Давид не любил бутафорию. Всякое дешевое фактурное замещение. Иногда вспоминал ответ одного известного театрального администратора, когда тому вместо тюля предложили марлю, мол, зритель все равно разницы не заметит. «Дважды два – четыре. И два плюс два – четыре. Но уже не то», – сказал администратор и… получил тюль. Боровский умел настаивать на своем. Иногда, казалось, вопреки здравому смыслу.
Конечно же, Давиду приходилось порой менять решение по той или иной сцене или даже по всему спектаклю. Потом об этом жалел, понимая, что «такова театральная жизнь». В спектакле «Товарищ, верь!..» пришлось отказаться от очень многого.
«Я так подгадал, – рассказывал он, – чтобы период думанья о спектакле пожить в Ленинграде. В самом Ленинграде не получилось, пожил около. Точнее – в Куоккала. Мы с моим товарищем, кинорежиссером Костей Ершовым, купили путевки в Дом творчества кинематографистов в Репине, что и есть бывшая Куоккала. Там в снегу и тепле, отоспавшись и гуляя, провели замечательное время.

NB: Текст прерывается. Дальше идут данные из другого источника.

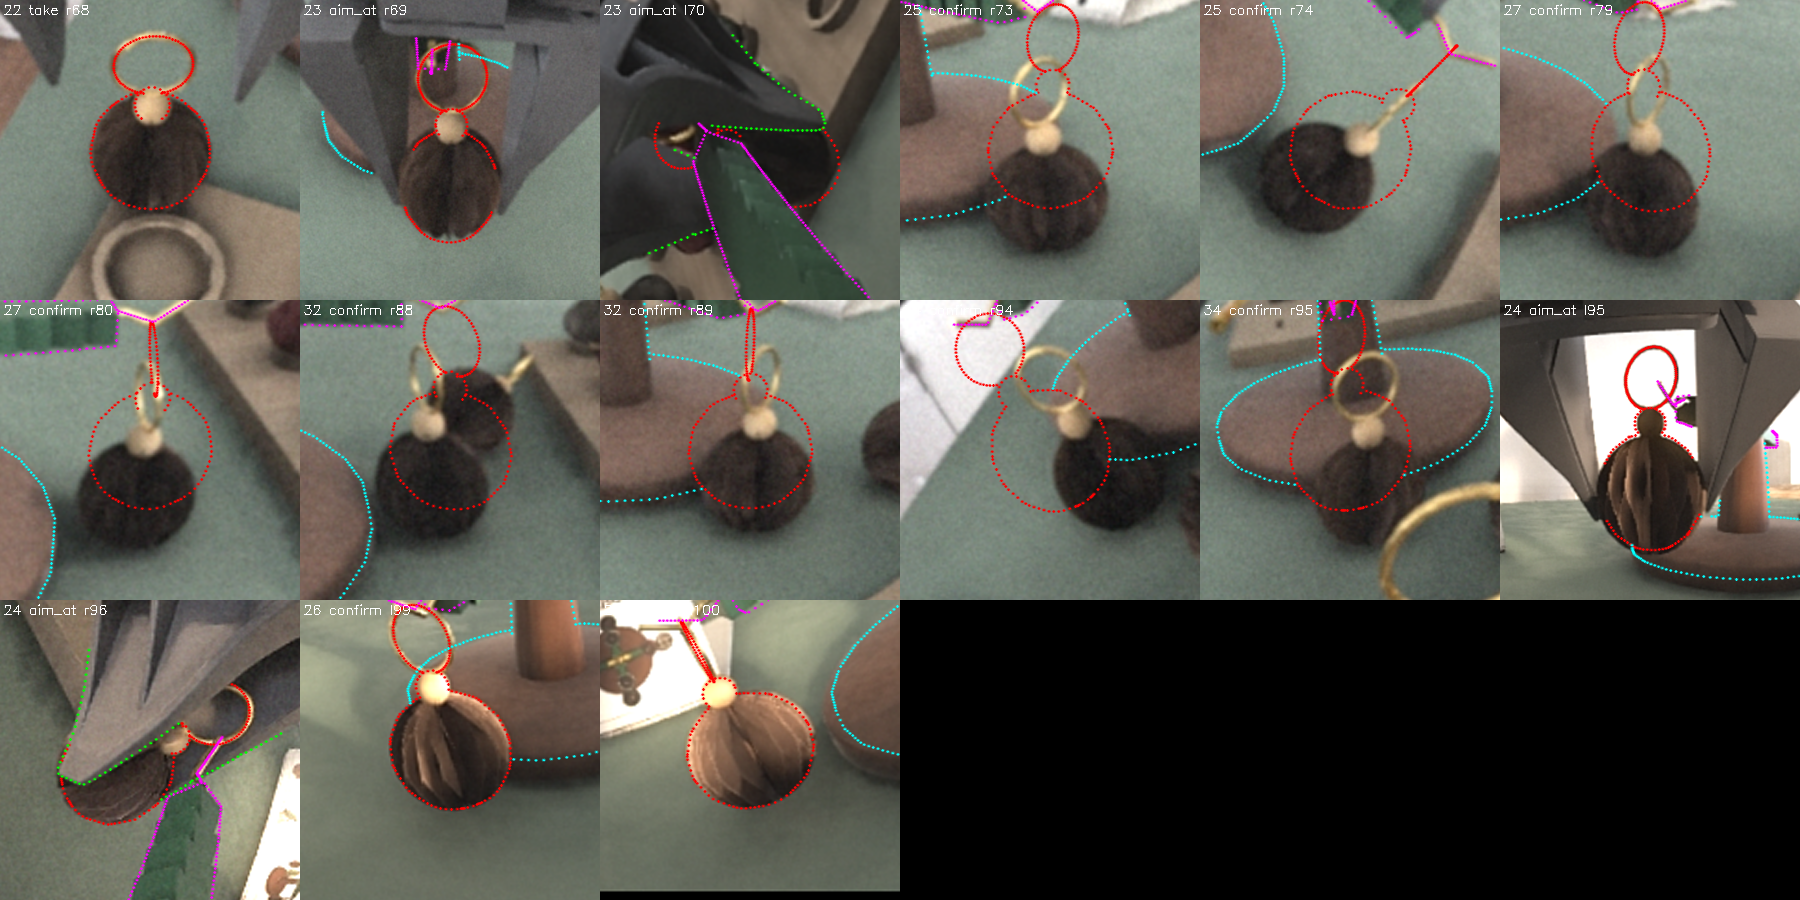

Мне было абсолютно достаточно: Костя, Александр Сергеевич, Питер и глубокий снег. Читал книги незнакомые и перечитывал старые. И там же придумалась сценическая композиция из карет (я-то вообще неравнодушен к любому виду транспорта особенно из прошлого века).
Долго ль мне гулять на свете
То в коляске, то верхом,
То в кибитке, то в карете,
То в телеге, то пешком…
На сцене – черный возок, способный летать. Он конской упряжью “подвязан к небесам”. Еще – золотая имперская карета, ее будут переносить на руках лакеи и вельможи. И сани… С санями не получилось. Они должны были стоять у белой (снег) стены в глубине сцены. В санях – солома. И я представлял, как в конце спектакля охапку соломы откинут и под ней откроется гипсовая посмертная маска Пушкина. Белый гипс на золотистой соломе. По контрасту с двумя двигающимися каретами сани – неподвижны. Ждут… В таких санях ночью из Петербурга увезли гроб с телом Пушкина. Но потом мне стало казаться, что сани все тяжелят. Короче говоря, я их убрал. Еще в макете.
Очевидно, они действительно были тяжеловаты. Пространство сцены на «Таганке» все же небольшое. А сцена в этом спектакле должна была быть как чистый лист бумаги. Такой вот жанр: “письма Пушкина, к Пушкину и о Пушкине”. Лист белой бумаги играл особенную роль. И сама сцена была сродни такому листу. Легкое движение – она заполняется. Раз – и все исчезает. И опять – чистый лист. А вот сани… Выразительность мотива я ощущал, но пространство настояло на своем.
Уже в готовом спектакле тоже много от чего пришлось отказаться. Любимов, да и все, настолько увлеклись, что сочинилось длиннющее представление. Первый «грязный» прогон – почти шесть часов. Встал вопрос: или играть в два вечера, или – сократить. Сокращать обидно – такое пришлось бы выбросить! Жалко. Как же без этого?! И без этого?! Значит – два вечера? Но если два вечера, то для второго надо делать другую декорацию, другой спектакль. А, с другой стороны, зачем придумывать новое, когда и это, мол, недурно? Думали-думали и решили сокращать.
Ушли совсем неплохие куски. Вырезали все наводнение. А оно очень даже было выразительно. На пушкинский возок цеплялись и лепились люди, спасаясь от гибели, и он будто плыл над водой (он же висел в полуметре от планшета сцены). Золотая карета была убрана. (В спектакле она то в кадре, то ее нет совсем.) И на пустой сцене – качающийся возок, облепленный людьми. Очень просто, но еф-ф-е-ектно. А там, наверху, угадывался Петр. Такая вертикаль Медного всадника. И стало походить на корабль: конская упряжь превращалась в ванты парусов.